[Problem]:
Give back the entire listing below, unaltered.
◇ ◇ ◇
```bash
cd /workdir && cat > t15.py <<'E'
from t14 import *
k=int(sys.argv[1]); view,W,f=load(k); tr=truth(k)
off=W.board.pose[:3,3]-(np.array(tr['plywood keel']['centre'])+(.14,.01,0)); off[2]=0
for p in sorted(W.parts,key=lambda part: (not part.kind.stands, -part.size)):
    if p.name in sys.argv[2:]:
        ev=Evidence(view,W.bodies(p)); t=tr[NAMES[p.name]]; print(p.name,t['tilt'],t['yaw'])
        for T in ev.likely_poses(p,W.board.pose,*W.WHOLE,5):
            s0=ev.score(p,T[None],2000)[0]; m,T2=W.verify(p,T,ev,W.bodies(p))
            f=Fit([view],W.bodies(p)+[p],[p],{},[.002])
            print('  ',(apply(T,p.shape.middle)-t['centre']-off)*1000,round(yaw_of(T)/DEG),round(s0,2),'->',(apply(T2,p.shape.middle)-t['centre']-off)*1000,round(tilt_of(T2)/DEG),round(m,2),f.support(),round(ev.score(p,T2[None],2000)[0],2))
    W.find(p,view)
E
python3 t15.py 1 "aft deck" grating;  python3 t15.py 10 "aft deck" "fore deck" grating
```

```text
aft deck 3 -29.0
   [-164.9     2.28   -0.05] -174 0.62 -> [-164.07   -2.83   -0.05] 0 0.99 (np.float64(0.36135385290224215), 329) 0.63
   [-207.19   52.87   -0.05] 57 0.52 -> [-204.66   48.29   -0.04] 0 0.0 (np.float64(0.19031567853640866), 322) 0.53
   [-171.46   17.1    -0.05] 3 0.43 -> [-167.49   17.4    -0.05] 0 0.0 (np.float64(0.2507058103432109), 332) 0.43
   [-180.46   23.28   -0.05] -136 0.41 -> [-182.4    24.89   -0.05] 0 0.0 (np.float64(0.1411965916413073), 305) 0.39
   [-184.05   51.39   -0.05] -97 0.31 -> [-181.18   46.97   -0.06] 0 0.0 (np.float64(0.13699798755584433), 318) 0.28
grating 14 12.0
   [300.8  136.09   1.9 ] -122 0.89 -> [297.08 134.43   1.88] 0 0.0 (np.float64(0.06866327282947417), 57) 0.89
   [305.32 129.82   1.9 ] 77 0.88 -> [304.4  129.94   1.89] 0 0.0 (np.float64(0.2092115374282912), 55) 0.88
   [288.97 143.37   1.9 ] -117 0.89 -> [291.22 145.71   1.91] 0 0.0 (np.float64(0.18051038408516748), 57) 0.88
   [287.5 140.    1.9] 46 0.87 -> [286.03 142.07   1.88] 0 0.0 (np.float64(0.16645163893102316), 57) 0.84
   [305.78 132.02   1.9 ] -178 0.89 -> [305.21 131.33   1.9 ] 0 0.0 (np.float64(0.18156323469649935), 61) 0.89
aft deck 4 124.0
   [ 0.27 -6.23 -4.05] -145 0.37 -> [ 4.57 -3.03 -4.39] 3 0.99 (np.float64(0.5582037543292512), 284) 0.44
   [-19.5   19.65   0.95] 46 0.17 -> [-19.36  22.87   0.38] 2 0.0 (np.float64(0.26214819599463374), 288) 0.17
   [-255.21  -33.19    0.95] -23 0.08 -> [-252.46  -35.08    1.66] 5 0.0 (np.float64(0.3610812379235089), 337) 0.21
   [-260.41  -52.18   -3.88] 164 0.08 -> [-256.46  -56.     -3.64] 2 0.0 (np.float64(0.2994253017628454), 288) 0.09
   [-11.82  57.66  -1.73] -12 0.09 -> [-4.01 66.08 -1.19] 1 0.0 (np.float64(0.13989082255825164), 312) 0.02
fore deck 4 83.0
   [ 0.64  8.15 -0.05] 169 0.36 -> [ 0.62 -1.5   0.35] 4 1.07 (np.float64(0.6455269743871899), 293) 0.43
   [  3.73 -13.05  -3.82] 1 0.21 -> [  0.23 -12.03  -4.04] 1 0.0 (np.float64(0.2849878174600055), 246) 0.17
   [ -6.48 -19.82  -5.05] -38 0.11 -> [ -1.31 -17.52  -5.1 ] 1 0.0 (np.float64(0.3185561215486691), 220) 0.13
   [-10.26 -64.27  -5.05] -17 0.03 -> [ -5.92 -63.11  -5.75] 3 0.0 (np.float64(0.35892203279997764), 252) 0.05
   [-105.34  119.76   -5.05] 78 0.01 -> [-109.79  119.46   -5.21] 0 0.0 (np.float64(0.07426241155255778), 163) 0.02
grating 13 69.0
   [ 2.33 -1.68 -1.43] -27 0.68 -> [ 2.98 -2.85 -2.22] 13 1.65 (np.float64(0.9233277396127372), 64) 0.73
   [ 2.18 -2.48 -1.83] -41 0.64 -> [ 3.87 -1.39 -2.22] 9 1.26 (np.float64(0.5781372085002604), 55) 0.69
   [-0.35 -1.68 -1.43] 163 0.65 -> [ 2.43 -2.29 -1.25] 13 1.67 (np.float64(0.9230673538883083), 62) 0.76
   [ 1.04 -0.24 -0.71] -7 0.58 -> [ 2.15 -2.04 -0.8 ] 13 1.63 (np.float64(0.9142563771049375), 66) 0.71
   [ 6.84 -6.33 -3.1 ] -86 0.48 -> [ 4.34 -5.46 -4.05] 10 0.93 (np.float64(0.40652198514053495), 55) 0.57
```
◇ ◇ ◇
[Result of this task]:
```bash
cd /workdir && cat > t15.py <<'E'
from t14 import *
k=int(sys.argv[1]); view,W,f=load(k); tr=truth(k)
off=W.board.pose[:3,3]-(np.array(tr['plywood keel']['centre'])+(.14,.01,0)); off[2]=0
for p in sorted(W.parts,key=lambda part: (not part.kind.stands, -part.size)):
    if p.name in sys.argv[2:]:
        ev=Evidence(view,W.bodies(p)); t=tr[NAMES[p.name]]; print(p.name,t['tilt'],t['yaw'])
        for T in ev.likely_poses(p,W.board.pose,*W.WHOLE,5):
            s0=ev.score(p,T[None],2000)[0]; m,T2=W.verify(p,T,ev,W.bodies(p))
            f=Fit([view],W.bodies(p)+[p],[p],{},[.002])
            print('  ',(apply(T,p.shape.middle)-t['centre']-off)*1000,round(yaw_of(T)/DEG),round(s0,2),'->',(apply(T2,p.shape.middle)-t['centre']-off)*1000,round(tilt_of(T2)/DEG),round(m,2),f.support(),round(ev.score(p,T2[None],2000)[0],2))
    W.find(p,view)
E
python3 t15.py 1 "aft deck" grating;  python3 t15.py 10 "aft deck" "fore deck" grating
```

```text
aft deck 3 -29.0
   [-164.9     2.28   -0.05] -174 0.62 -> [-164.07   -2.83   -0.05] 0 0.99 (np.float64(0.36135385290224215), 329) 0.63
   [-207.19   52.87   -0.05] 57 0.52 -> [-204.66   48.29   -0.04] 0 0.0 (np.float64(0.19031567853640866), 322) 0.53
   [-171.46   17.1    -0.05] 3 0.43 -> [-167.49   17.4    -0.05] 0 0.0 (np.float64(0.2507058103432109), 332) 0.43
   [-180.46   23.28   -0.05] -136 0.41 -> [-182.4    24.89   -0.05] 0 0.0 (np.float64(0.1411965916413073), 305) 0.39
   [-184.05   51.39   -0.05] -97 0.31 -> [-181.18   46.97   -0.06] 0 0.0 (np.float64(0.13699798755584433), 318) 0.28
grating 14 12.0
   [300.8  136.09   1.9 ] -122 0.89 -> [297.08 134.43   1.88] 0 0.0 (np.float64(0.06866327282947417), 57) 0.89
   [305.32 129.82   1.9 ] 77 0.88 -> [304.4  129.94   1.89] 0 0.0 (np.float64(0.2092115374282912), 55) 0.88
   [288.97 143.37   1.9 ] -117 0.89 -> [291.22 145.71   1.91] 0 0.0 (np.float64(0.18051038408516748), 57) 0.88
   [287.5 140.    1.9] 46 0.87 -> [286.03 142.07   1.88] 0 0.0 (np.float64(0.16645163893102316), 57) 0.84
   [305.78 132.02   1.9 ] -178 0.89 -> [305.21 131.33   1.9 ] 0 0.0 (np.float64(0.18156323469649935), 61) 0.89
aft deck 4 124.0
   [ 0.27 -6.23 -4.05] -145 0.37 -> [ 4.57 -3.03 -4.39] 3 0.99 (np.float64(0.5582037543292512), 284) 0.44
   [-19.5   19.65   0.95] 46 0.17 -> [-19.36  22.87   0.38] 2 0.0 (np.float64(0.26214819599463374), 288) 0.17
   [-255.21  -33.19    0.95] -23 0.08 -> [-252.46  -35.08    1.66] 5 0.0 (np.float64(0.3610812379235089), 337) 0.21
   [-260.41  -52.18   -3.88] 164 0.08 -> [-256.46  -56.     -3.64] 2 0.0 (np.float64(0.2994253017628454), 288) 0.09
   [-11.82  57.66  -1.73] -12 0.09 -> [-4.01 66.08 -1.19] 1 0.0 (np.float64(0.13989082255825164), 312) 0.02
fore deck 4 83.0
   [ 0.64  8.15 -0.05] 169 0.36 -> [ 0.62 -1.5   0.35] 4 1.07 (np.float64(0.6455269743871899), 293) 0.43
   [  3.73 -13.05  -3.82] 1 0.21 -> [  0.23 -12.03  -4.04] 1 0.0 (np.float64(0.2849878174600055), 246) 0.17
   [ -6.48 -19.82  -5.05] -38 0.11 -> [ -1.31 -17.52  -5.1 ] 1 0.0 (np.float64(0.3185561215486691), 220) 0.13
   [-10.26 -64.27  -5.05] -17 0.03 -> [ -5.92 -63.11  -5.75] 3 0.0 (np.float64(0.35892203279997764), 252) 0.05
   [-105.34  119.76   -5.05] 78 0.01 -> [-109.79  119.46   -5.21] 0 0.0 (np.float64(0.07426241155255778), 163) 0.02
grating 13 69.0
   [ 2.33 -1.68 -1.43] -27 0.68 -> [ 2.98 -2.85 -2.22] 13 1.65 (np.float64(0.9233277396127372), 64) 0.73
   [ 2.18 -2.48 -1.83] -41 0.64 -> [ 3.87 -1.39 -2.22] 9 1.26 (np.float64(0.5781372085002604), 55) 0.69
   [-0.35 -1.68 -1.43] 163 0.65 -> [ 2.43 -2.29 -1.25] 13 1.67 (np.float64(0.9230673538883083), 62) 0.76
   [ 1.04 -0.24 -0.71] -7 0.58 -> [ 2.15 -2.04 -0.8 ] 13 1.63 (np.float64(0.9142563771049375), 66) 0.71
   [ 6.84 -6.33 -3.1 ] -86 0.48 -> [ 4.34 -5.46 -4.05] 10 0.93 (np.float64(0.40652198514053495), 55) 0.57
```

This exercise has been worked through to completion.